あまり気分が良くないわ……今日は体育祭のリハーサルなのに……




頭痛もあるけど、気持ち悪さの方が大きく私の体を蝕んでいる。




二度とない体育祭……団もせっかく朔たちと一緒なのだから、勝たないと……!




まだ本番では無いのに、無理をしてそう意気込んだ。




大丈夫、大丈夫……




大丈夫だと、信じたかった。




それでも、玉入れ、そして借り物競争で真琴と一緒に走ってしまえば、体調が悪化することは目に見えていた。

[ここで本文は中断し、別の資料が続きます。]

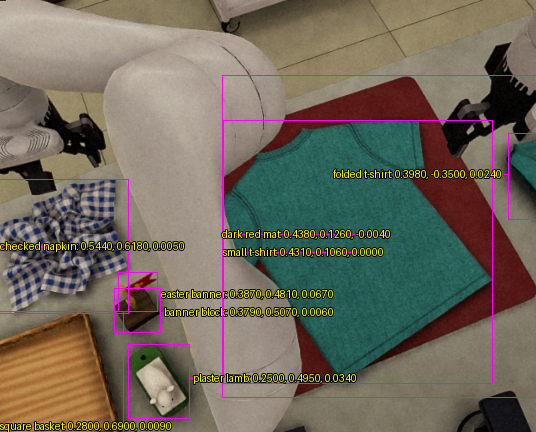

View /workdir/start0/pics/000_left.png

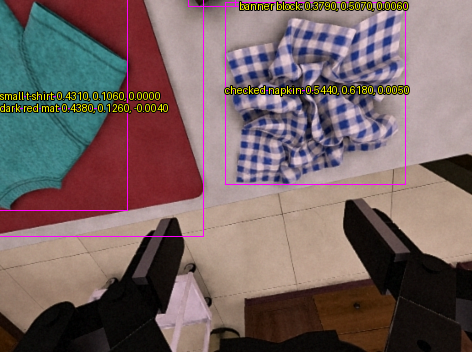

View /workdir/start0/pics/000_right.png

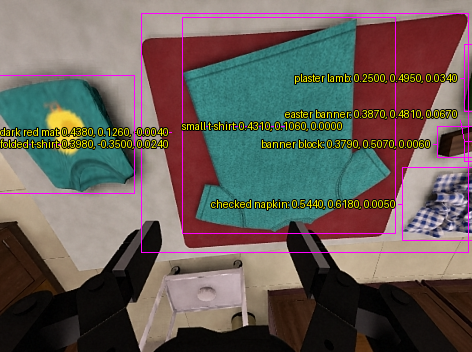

実際に体調が悪くなり、顔を洗いに行くと朔に嘘をついて、ここから1番近い体育館入口にあるトイレへ行こうとした時。




「ねぇ遠永さん、ちょっといい?」




そう言って、3人のクラスメイトに声をかけられた。




倉本さんと……あと2人の名前は思い出せないわ。




「何かしら?」




「単刀直入に聞くんだけど、遠永さんって杉野くんたちとどういう関係なの?」




「え、朔……?」




「名前で呼ばないで!」




怒られてしまったわ。




ああ、頭が痛い……でも、倉本さんたちの話をちゃんと聞かないと。




「え、ええと……杉野くんとは、友達よ」




「じゃあ出雲くんとは?」




真琴も……?




「出雲くんとも友達よ」




「嘘つかないで!周りの子みんな思ってる。遠永さんはあの2人を独り占めしてるって。私だって、杉野くんのこと、好きなのに……」




「え………」




そう、だったのね。




知らなかったわ。




でも、そういうことならやっぱり譲れない。




「さっき、朔とは友達と言ったわ……でも本当は、私も朔のことが好きよ。愛してる。ずっと、ずっと前から……」




「やっぱりそうなんじゃない。なら出雲くんとはもう話さないで。杉野くんとも距離置いてくれたら、こんなことしないけど」




こんなこと……やっぱり、これはいいことをされているわけではないのね。




このまま朔といたら、またこんなことが起こってしまう。




でも、なら尚更、そんなことをする人たちのせいで私の生き方を変えられるわけにはいかないわ。




「それは出来ないわ」




「はあ?何様のつもりなの!?」




高い声が頭に響く……




気持ち悪い……




「私は、朔と……」




「な、なによあんた、ちゃんと立って……」




「ずっと、一緒に……うっ」




「きゃああああ!」




口の中に鉄の味が広がる。




ああ……倉本さんたちを驚かせてしまったわ、ごめんなさい……




歩けそうにないし、どうしようかと思っていると、どこからか愛しい人の声が聞こえてくる。




朔……真琴の声もするわ。




朔……来てくれたのね、でも、ごめんなさい……こんな姿を見せてしまって……




心の中で謝りながら、意識を保つことに集中する。




朔に情けないところは見せたくなかったのに……




苦しさのあまり、弱音を吐いてしまった。




「くる、しい……助けて……っ」




でもそんな私のことを助けようとしてくれるあなたがいることに、安心してしまう。




ごめんなさい、朔……次あなたと話せるのは、少し後になりそうだわ……




そう謝って、私は意識を手放した。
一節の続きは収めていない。